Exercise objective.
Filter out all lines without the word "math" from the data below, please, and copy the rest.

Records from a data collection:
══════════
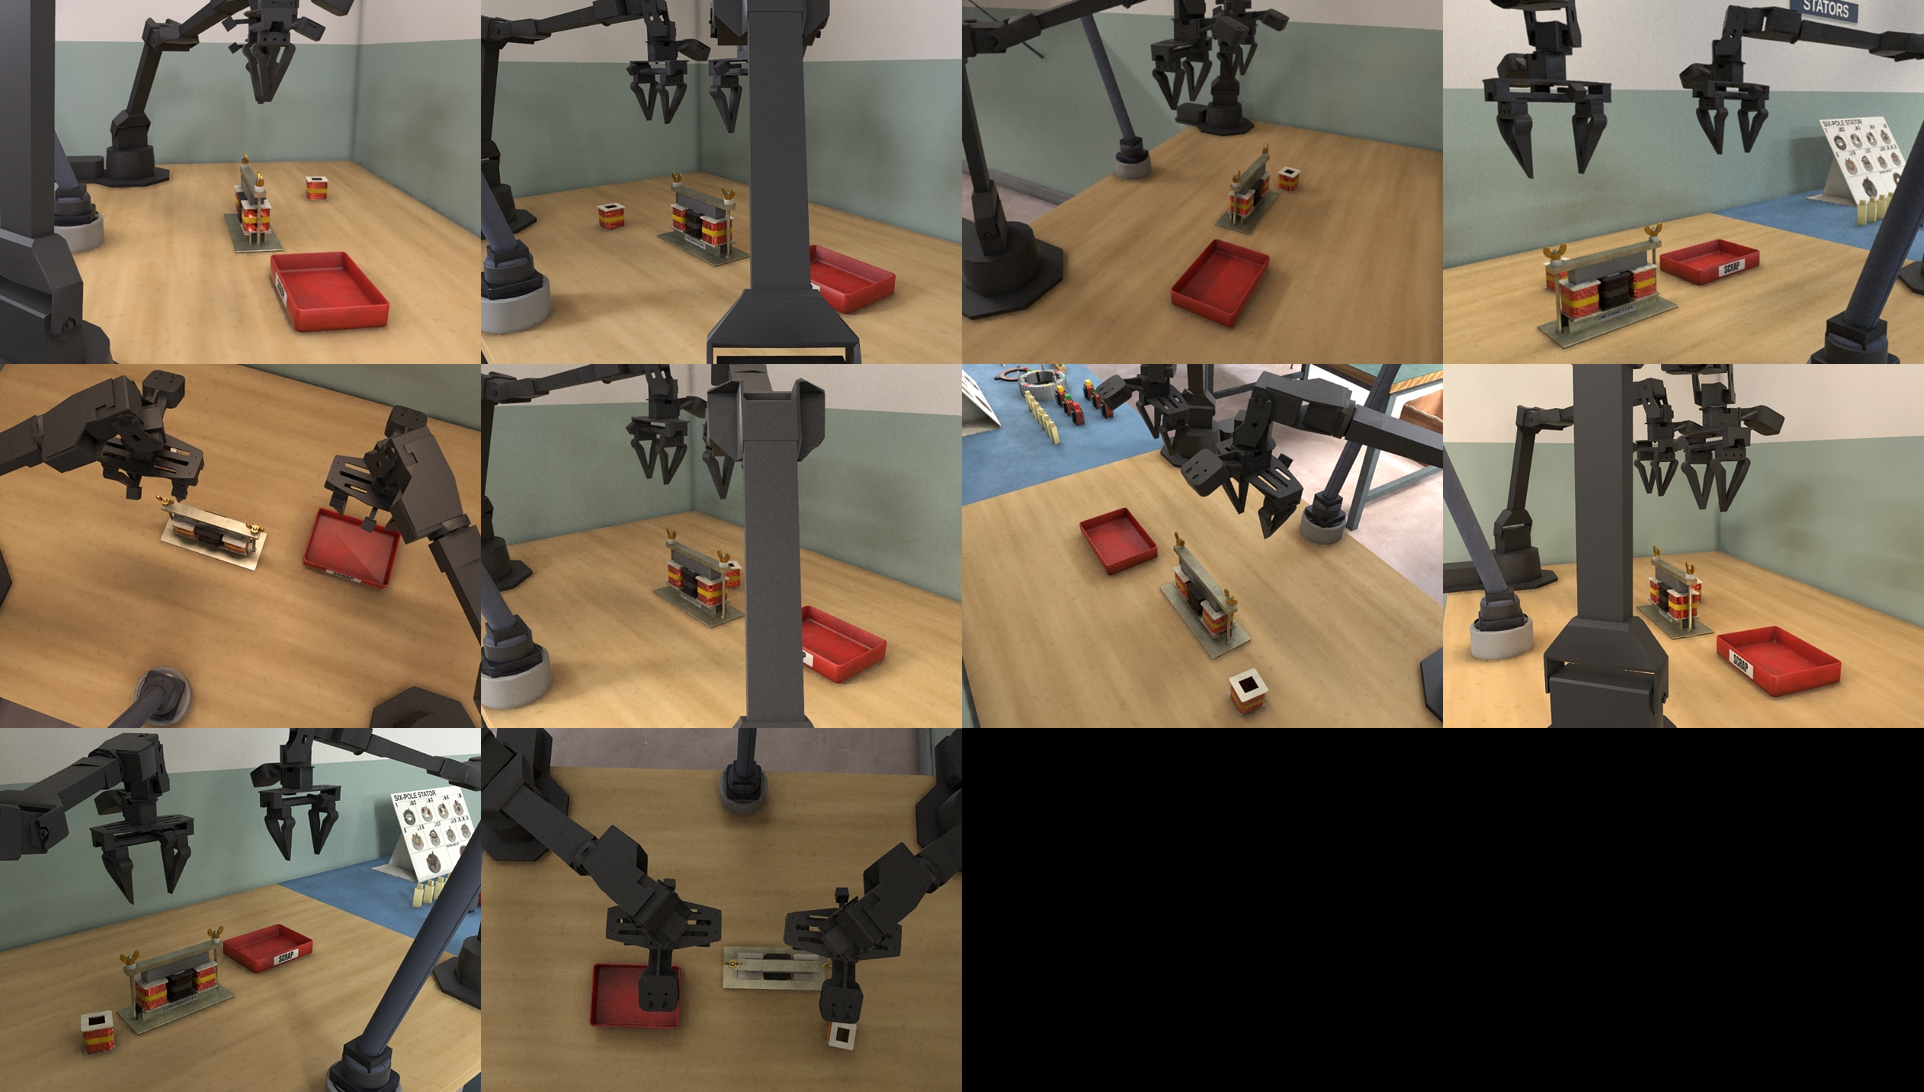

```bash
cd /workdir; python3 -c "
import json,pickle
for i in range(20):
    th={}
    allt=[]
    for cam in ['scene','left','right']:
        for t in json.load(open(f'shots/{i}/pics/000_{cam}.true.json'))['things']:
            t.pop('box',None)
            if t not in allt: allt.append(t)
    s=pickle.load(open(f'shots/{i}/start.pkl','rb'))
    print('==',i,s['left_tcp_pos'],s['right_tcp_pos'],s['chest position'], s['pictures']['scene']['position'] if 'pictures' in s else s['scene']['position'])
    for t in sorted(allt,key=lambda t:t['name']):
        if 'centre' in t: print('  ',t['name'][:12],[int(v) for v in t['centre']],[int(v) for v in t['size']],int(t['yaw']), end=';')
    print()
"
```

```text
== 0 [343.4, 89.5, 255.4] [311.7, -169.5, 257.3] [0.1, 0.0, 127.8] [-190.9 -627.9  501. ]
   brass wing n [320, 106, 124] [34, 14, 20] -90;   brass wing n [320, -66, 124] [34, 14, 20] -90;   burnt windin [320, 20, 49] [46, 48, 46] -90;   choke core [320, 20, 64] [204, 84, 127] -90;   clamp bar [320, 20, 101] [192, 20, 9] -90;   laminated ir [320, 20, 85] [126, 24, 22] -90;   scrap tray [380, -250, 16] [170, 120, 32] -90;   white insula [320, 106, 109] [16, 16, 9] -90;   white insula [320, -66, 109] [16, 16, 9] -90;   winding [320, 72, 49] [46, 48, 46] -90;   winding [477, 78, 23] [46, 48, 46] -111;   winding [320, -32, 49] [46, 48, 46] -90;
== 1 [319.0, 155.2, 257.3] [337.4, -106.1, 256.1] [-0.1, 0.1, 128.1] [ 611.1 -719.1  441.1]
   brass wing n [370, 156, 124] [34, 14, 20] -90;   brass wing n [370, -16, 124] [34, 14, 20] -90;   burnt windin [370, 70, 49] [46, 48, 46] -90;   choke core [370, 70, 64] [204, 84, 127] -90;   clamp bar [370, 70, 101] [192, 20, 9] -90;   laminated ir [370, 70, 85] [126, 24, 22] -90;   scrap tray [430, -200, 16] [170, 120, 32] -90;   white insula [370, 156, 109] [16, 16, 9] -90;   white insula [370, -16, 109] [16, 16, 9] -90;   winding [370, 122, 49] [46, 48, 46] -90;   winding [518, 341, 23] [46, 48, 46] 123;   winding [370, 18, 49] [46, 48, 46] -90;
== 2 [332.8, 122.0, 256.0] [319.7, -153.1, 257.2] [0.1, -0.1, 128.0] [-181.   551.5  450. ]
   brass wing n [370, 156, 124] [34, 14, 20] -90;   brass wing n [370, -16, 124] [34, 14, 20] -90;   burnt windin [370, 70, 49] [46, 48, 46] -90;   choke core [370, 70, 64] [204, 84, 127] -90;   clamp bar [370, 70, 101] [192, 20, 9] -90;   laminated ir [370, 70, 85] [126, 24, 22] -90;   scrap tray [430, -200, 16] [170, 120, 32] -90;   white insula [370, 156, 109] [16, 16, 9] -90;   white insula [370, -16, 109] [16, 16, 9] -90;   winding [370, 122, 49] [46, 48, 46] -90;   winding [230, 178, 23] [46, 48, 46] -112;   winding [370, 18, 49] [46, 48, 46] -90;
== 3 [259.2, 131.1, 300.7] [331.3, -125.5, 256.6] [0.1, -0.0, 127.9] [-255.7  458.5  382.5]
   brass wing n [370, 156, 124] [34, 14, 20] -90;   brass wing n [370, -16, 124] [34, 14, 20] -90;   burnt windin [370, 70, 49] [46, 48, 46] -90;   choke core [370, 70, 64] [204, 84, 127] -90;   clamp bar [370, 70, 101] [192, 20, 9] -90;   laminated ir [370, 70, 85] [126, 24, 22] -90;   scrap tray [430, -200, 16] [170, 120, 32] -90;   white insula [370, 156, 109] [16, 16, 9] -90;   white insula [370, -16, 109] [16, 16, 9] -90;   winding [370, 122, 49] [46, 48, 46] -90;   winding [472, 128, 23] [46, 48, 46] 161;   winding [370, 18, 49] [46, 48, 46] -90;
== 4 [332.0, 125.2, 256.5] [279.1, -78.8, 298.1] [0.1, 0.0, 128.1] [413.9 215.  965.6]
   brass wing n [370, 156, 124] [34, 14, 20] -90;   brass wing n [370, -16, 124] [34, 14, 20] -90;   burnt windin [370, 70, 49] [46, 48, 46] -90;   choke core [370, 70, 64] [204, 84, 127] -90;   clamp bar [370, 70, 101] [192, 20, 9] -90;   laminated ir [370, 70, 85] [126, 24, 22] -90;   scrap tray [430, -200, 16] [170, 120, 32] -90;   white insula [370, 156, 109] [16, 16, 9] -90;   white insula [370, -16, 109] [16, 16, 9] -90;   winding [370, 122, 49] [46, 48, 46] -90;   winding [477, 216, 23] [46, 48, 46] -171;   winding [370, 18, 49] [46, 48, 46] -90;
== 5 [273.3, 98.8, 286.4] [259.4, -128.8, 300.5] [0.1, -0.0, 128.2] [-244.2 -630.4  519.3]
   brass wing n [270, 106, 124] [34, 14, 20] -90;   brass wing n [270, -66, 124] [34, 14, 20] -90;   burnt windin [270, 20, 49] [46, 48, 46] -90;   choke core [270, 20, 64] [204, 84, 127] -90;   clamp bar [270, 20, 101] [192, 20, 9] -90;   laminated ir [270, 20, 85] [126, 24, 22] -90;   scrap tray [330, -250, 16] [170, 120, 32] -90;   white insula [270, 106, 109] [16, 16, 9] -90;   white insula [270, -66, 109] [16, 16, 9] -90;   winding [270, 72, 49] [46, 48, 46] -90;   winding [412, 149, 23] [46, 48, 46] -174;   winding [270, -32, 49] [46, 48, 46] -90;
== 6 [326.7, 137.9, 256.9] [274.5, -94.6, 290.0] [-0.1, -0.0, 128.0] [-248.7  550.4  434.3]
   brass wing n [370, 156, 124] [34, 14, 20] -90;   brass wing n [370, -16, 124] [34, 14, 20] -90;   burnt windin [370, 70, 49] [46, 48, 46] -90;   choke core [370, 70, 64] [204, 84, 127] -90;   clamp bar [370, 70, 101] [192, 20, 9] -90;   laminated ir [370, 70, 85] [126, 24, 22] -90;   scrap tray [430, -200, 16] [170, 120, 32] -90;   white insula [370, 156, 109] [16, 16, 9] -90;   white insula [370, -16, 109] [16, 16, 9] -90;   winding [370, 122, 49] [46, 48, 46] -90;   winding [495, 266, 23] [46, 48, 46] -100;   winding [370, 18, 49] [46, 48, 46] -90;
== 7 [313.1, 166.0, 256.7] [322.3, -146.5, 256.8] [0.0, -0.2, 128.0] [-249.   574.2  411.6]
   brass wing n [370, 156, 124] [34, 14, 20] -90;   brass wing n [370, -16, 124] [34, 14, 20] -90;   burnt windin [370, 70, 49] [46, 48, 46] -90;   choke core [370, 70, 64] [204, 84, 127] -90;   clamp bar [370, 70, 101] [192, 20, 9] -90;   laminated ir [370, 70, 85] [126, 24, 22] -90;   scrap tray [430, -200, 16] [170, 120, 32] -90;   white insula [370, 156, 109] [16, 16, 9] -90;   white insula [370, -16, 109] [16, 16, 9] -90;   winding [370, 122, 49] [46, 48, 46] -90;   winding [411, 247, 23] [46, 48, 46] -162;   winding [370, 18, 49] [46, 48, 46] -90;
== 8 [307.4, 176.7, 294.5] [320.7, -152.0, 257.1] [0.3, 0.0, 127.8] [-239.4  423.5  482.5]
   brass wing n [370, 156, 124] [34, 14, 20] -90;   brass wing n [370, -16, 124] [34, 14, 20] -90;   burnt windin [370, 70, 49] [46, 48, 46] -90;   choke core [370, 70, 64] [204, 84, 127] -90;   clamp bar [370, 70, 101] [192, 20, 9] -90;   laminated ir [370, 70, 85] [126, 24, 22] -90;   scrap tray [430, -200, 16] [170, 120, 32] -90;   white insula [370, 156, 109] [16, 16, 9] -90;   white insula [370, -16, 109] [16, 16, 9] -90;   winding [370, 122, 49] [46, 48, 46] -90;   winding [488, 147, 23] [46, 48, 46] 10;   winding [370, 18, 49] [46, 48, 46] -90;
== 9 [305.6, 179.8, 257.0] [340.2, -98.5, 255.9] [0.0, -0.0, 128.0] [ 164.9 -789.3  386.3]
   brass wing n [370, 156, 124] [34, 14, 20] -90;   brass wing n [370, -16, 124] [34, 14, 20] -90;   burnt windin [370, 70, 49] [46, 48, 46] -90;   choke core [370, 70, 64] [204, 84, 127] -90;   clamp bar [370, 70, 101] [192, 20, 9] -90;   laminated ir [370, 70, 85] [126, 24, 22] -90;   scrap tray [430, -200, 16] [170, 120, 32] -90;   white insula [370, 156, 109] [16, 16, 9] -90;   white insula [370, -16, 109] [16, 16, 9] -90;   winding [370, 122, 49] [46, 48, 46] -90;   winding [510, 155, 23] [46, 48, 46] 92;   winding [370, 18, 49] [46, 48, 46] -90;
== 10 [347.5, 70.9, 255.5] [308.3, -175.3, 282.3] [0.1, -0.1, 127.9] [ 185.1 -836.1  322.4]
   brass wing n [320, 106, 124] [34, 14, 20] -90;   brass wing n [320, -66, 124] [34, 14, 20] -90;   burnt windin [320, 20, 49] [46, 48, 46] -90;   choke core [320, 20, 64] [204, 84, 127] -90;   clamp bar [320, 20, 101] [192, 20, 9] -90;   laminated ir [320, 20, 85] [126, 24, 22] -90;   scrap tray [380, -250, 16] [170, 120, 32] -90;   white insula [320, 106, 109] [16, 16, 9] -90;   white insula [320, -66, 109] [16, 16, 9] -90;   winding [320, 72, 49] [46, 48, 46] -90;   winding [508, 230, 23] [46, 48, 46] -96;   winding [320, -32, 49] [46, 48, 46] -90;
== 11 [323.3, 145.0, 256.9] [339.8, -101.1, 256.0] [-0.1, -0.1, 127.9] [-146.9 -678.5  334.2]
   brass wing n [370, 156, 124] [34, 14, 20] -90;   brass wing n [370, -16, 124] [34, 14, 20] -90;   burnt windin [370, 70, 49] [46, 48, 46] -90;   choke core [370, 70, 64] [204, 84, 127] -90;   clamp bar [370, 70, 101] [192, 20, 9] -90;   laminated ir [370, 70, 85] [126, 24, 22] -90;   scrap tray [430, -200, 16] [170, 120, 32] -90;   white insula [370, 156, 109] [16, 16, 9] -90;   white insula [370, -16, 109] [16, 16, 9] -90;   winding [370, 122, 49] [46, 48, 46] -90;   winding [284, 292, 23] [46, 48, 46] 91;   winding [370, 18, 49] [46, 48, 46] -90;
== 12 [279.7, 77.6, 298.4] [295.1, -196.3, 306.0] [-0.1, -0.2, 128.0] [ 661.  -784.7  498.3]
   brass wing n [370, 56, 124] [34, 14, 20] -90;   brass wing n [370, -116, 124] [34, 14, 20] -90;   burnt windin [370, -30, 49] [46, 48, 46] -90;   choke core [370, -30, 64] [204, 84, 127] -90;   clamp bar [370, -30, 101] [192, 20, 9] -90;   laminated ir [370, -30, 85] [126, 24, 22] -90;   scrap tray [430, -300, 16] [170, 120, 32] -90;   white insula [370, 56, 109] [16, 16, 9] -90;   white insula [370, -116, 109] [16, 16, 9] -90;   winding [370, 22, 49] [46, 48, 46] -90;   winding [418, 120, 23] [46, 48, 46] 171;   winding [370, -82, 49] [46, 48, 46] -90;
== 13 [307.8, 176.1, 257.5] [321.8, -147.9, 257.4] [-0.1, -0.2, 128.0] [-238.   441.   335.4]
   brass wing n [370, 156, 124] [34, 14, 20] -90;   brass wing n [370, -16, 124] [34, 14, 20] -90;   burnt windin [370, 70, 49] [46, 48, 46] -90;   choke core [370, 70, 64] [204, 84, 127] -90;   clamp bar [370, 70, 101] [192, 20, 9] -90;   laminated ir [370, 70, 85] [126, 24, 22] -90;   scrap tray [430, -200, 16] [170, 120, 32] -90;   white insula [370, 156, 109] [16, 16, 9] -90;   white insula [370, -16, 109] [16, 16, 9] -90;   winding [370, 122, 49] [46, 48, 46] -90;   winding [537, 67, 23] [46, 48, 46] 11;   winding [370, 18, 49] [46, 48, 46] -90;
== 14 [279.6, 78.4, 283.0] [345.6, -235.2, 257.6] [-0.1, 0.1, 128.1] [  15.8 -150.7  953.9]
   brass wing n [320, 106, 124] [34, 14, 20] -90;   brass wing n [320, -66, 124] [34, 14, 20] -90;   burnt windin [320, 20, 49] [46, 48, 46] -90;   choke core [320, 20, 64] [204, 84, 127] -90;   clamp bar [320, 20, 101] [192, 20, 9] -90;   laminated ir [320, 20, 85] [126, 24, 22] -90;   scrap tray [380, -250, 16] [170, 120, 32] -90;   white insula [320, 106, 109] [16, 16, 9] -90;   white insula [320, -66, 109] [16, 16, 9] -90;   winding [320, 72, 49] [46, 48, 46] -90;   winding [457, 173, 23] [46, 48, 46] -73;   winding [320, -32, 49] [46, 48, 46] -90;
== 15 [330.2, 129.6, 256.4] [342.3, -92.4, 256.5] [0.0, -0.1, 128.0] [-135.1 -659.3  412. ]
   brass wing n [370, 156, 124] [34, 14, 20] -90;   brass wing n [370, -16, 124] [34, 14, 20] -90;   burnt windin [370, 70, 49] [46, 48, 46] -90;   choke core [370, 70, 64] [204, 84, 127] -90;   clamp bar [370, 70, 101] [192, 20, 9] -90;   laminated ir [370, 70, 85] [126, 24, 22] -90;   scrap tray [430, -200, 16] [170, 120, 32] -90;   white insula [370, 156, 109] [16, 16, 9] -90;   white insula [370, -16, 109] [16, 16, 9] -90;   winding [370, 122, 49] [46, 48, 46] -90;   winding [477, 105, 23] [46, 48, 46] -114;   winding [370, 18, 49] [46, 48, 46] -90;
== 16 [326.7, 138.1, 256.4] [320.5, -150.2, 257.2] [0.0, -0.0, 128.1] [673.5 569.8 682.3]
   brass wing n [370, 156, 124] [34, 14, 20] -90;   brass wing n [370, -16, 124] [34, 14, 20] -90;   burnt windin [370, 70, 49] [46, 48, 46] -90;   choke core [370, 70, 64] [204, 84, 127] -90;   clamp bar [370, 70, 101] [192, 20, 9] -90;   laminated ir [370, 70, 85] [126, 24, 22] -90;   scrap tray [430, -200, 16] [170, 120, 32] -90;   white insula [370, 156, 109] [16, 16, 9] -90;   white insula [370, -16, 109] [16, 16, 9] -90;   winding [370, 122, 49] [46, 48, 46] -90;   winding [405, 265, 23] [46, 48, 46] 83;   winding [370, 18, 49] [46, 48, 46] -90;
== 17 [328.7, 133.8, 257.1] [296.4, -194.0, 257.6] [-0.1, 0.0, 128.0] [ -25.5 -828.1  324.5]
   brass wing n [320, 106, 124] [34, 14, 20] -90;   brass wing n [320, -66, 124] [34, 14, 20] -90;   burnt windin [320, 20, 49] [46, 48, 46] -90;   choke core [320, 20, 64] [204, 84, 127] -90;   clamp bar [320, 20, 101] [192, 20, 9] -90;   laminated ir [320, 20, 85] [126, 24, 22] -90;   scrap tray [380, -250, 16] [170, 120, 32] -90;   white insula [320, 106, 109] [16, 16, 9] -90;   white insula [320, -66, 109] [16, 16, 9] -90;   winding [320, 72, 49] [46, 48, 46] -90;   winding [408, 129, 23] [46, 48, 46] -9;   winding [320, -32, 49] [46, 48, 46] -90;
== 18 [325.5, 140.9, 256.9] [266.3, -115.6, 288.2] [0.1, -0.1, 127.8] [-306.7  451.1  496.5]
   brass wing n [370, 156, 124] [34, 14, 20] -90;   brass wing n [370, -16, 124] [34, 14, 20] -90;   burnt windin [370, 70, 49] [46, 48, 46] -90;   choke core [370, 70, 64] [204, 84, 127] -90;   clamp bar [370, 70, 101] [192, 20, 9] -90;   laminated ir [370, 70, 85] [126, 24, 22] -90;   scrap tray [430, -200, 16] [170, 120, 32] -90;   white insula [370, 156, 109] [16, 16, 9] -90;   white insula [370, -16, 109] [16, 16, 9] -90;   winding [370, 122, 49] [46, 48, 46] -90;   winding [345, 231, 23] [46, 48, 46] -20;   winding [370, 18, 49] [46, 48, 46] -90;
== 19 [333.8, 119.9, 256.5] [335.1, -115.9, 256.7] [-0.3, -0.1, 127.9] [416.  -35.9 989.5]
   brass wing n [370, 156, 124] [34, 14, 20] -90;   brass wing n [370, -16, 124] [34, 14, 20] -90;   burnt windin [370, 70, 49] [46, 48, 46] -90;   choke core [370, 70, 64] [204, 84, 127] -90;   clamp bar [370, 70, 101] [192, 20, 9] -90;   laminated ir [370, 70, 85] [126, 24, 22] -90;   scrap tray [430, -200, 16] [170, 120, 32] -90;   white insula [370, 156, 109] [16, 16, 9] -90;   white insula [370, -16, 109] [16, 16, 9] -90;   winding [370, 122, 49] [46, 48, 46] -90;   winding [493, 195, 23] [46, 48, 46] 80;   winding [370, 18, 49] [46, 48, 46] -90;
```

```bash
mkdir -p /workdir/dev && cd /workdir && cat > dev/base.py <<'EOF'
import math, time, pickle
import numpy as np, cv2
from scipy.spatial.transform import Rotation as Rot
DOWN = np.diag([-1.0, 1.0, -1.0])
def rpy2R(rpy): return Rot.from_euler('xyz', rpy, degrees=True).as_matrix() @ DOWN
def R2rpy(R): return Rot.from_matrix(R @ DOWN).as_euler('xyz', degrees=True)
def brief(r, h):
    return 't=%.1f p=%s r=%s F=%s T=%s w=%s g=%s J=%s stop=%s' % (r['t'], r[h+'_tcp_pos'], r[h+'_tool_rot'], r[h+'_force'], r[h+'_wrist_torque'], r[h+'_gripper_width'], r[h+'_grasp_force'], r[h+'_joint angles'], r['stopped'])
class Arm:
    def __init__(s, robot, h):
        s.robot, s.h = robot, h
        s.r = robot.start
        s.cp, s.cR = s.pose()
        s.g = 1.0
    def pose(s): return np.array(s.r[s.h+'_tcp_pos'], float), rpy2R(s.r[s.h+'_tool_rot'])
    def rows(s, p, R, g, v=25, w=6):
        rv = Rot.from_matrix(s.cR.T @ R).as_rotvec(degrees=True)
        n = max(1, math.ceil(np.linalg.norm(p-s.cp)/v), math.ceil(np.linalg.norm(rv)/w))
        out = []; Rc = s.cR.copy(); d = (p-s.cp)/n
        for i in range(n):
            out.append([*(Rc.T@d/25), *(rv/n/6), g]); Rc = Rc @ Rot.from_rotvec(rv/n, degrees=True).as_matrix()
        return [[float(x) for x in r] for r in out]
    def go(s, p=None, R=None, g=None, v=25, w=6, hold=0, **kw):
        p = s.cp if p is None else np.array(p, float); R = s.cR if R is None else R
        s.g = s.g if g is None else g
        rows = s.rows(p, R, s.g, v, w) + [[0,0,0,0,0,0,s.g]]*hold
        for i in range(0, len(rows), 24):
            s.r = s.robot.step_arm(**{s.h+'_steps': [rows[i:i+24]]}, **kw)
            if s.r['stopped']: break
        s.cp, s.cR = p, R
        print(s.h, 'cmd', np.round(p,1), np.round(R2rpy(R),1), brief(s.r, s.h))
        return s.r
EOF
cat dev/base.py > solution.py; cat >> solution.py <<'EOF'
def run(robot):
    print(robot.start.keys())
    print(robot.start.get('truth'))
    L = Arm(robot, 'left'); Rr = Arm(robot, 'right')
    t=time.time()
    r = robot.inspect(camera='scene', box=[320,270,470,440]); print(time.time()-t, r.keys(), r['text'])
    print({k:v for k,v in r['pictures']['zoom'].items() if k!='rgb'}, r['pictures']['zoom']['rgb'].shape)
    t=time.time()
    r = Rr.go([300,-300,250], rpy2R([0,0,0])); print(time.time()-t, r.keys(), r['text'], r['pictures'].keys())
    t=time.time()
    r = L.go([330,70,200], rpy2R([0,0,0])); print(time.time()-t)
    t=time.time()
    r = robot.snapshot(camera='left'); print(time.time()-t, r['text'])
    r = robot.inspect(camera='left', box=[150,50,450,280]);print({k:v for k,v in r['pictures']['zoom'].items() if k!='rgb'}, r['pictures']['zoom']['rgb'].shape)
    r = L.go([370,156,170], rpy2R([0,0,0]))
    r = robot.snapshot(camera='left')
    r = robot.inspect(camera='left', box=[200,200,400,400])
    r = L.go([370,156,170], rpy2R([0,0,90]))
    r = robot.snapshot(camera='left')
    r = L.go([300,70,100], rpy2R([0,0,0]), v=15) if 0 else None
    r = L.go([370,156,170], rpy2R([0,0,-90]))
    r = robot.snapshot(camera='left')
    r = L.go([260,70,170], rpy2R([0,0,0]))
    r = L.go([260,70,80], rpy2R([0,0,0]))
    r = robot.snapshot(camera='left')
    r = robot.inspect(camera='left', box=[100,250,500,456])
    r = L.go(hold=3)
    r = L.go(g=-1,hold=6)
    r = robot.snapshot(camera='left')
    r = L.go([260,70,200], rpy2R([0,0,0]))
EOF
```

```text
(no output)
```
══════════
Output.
import math, time, pickle
        n = max(1, math.ceil(np.linalg.norm(p-s.cp)/v), math.ceil(np.linalg.norm(rv)/w))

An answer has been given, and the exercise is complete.